This I know.. that He is for ME

The past couple hours I’ve been dwelling on a few things:

God’s Power

My Delight

Good Gifts

Boldness

It helps that yesterday’s sermon at church was out of this world (no pun intended).  So powerful.  Ian was sharing about the Sadduccees and their many questions to Jesus during His time on Earth.

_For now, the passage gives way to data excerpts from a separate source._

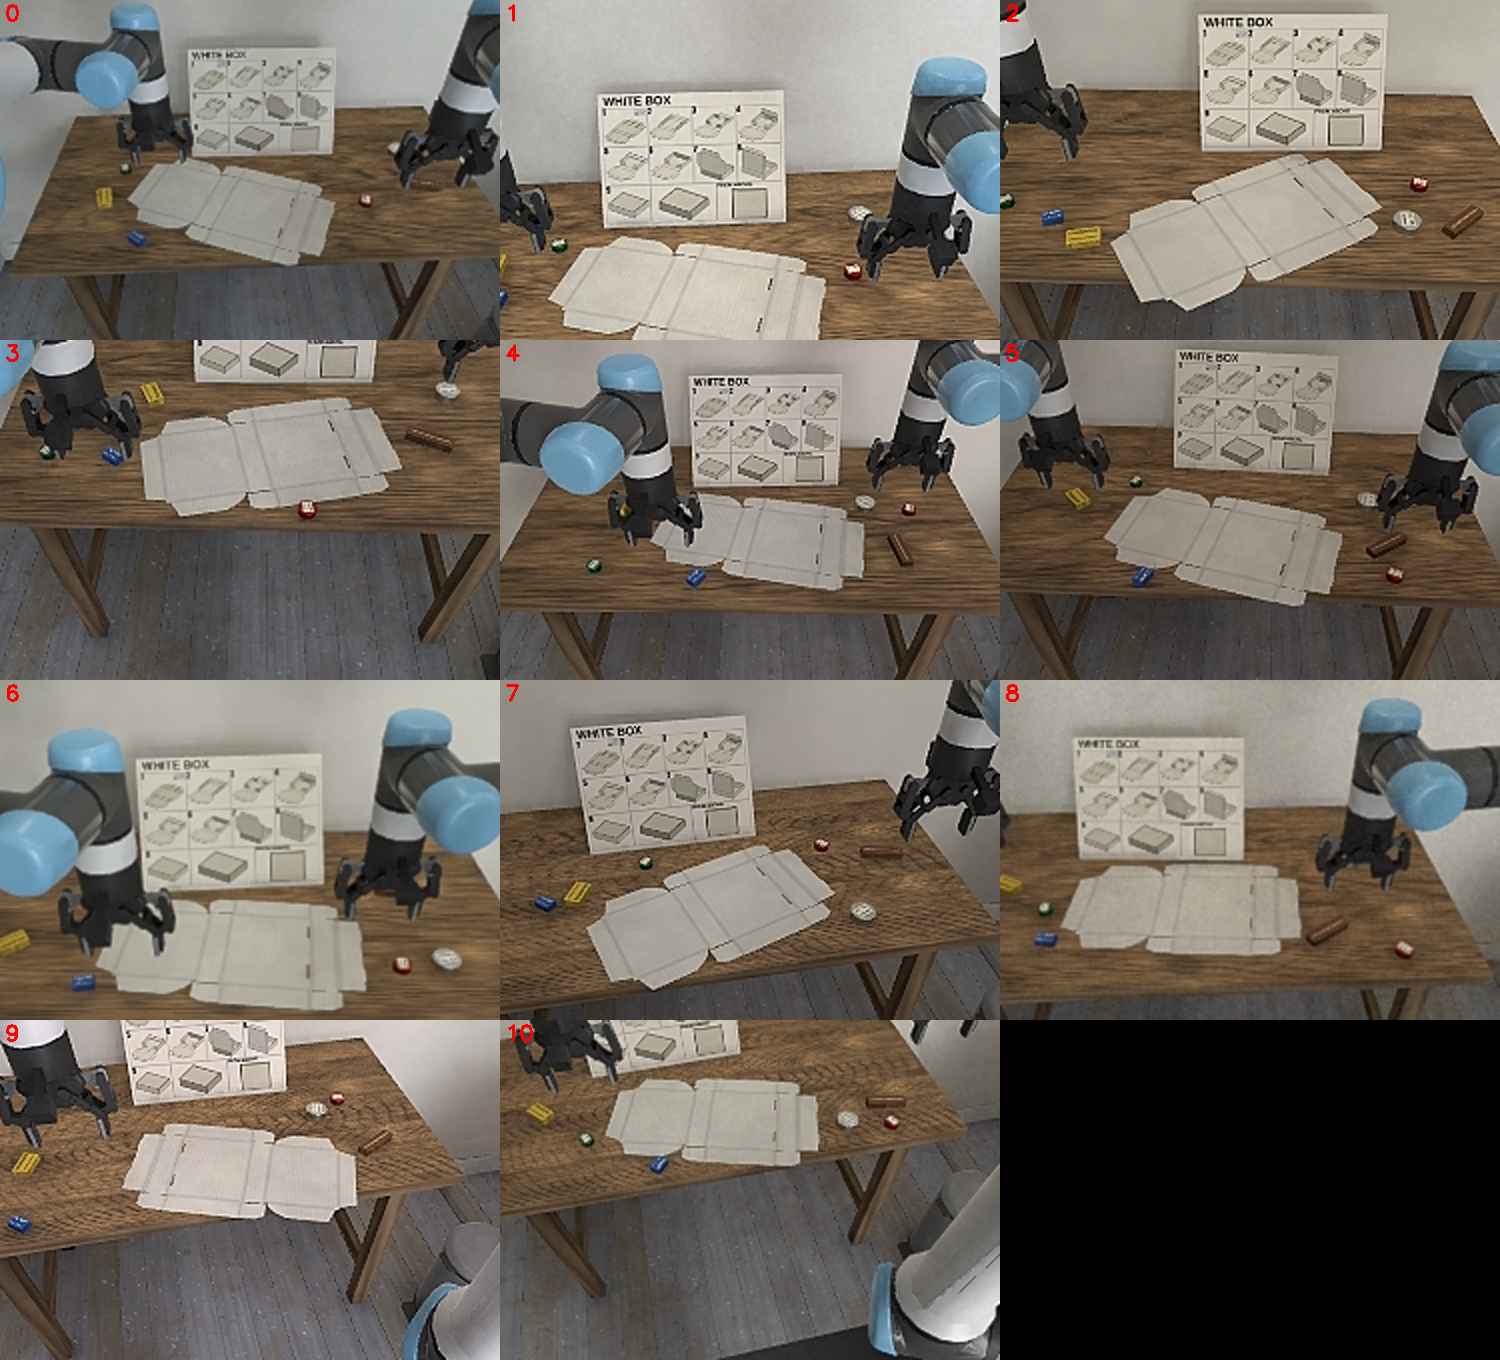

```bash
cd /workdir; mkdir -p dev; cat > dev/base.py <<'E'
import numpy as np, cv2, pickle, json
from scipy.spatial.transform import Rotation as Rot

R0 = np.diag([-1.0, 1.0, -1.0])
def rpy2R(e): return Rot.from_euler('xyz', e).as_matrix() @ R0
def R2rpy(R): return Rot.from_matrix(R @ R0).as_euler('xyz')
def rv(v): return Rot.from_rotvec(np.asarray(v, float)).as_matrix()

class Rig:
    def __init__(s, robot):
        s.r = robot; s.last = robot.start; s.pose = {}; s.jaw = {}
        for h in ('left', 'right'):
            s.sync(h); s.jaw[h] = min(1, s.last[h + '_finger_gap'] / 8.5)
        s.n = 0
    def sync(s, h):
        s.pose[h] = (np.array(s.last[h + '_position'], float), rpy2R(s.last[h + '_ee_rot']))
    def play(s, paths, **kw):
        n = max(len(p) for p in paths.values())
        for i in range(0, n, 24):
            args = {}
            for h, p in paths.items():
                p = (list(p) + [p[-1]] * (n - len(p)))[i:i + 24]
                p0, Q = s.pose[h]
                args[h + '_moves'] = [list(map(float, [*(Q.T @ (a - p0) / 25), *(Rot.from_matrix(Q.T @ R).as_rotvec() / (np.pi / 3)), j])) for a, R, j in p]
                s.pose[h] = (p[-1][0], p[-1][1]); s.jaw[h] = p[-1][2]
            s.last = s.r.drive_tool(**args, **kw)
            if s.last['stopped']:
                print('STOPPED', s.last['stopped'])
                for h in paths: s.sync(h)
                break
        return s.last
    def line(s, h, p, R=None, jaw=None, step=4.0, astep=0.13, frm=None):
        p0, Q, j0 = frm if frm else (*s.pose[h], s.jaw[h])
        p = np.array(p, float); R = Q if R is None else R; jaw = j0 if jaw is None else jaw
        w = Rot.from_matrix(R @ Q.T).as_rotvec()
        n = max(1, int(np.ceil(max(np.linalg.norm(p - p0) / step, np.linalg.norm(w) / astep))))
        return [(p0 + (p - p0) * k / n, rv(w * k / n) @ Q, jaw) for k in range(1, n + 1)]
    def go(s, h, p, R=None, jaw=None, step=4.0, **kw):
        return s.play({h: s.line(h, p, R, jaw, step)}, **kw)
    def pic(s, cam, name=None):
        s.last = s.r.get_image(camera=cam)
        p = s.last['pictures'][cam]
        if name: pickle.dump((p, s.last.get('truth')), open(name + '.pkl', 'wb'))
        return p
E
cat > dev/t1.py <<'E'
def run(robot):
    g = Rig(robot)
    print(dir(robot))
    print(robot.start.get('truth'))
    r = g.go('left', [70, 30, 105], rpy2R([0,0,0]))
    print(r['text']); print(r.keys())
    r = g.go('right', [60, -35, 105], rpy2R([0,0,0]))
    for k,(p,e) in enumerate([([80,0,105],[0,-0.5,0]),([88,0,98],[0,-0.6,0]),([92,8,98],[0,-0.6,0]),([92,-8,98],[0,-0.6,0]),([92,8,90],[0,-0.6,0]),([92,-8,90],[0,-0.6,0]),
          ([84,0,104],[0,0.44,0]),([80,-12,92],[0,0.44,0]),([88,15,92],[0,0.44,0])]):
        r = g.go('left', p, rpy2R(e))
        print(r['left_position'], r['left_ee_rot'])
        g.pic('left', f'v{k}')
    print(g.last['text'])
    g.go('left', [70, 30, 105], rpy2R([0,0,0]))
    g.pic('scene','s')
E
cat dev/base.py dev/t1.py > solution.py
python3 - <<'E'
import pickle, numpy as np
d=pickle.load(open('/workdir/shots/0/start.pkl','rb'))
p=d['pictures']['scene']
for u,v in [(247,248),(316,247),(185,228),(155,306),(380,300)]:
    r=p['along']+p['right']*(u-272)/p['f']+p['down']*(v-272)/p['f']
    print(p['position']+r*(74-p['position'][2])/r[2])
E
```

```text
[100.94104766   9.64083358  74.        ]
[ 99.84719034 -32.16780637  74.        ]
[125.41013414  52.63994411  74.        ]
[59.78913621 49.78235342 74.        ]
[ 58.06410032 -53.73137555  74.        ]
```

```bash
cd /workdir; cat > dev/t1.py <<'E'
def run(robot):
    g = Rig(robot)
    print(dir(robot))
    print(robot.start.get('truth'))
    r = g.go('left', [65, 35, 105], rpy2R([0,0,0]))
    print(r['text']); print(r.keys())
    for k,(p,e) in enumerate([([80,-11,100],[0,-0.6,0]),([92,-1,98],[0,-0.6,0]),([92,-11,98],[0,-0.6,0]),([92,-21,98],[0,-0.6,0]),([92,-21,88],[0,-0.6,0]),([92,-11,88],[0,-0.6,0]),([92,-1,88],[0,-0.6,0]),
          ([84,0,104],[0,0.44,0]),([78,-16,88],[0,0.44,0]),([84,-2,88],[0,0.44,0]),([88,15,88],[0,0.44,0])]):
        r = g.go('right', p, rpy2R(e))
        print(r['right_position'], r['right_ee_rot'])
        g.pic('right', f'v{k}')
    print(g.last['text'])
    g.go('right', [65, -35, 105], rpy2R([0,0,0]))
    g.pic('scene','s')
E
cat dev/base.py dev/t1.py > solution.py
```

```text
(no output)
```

He made such raw correlations as to how we are similar to the Sadduccees in so many ways.  Were it not for the work of Christ in us, we would be the same.  One specific point that has been on my heart since yesterday’s service is the similarity to the Sadduccees in the way that we doubt Christ’s power.  I used to take lightly this notion of doubting God.  I always figured, ‘hey, He knows I’m human.. I’m not perfect.. all around me is broken.. He will help me believe cause I can’t just seem to do it.’

What a coward. 

I know.

It is sin.

The Lord is not afraid to bless us and open new doors in our lives, but I often live life as though He is, or even worse, that He is not on my side and would rather me live life miserably.  Rather, in all honesty, I’m afraid to ask.  Maybe somewhere deep down inside, I’m afraid of what His answer to me will be.

Is it a regular struggle to believe that the Lord is on my side?  Absolutely.  That He is for me and not against me?  Yup, that too.  Is my unbelief crippling?  What an understatement.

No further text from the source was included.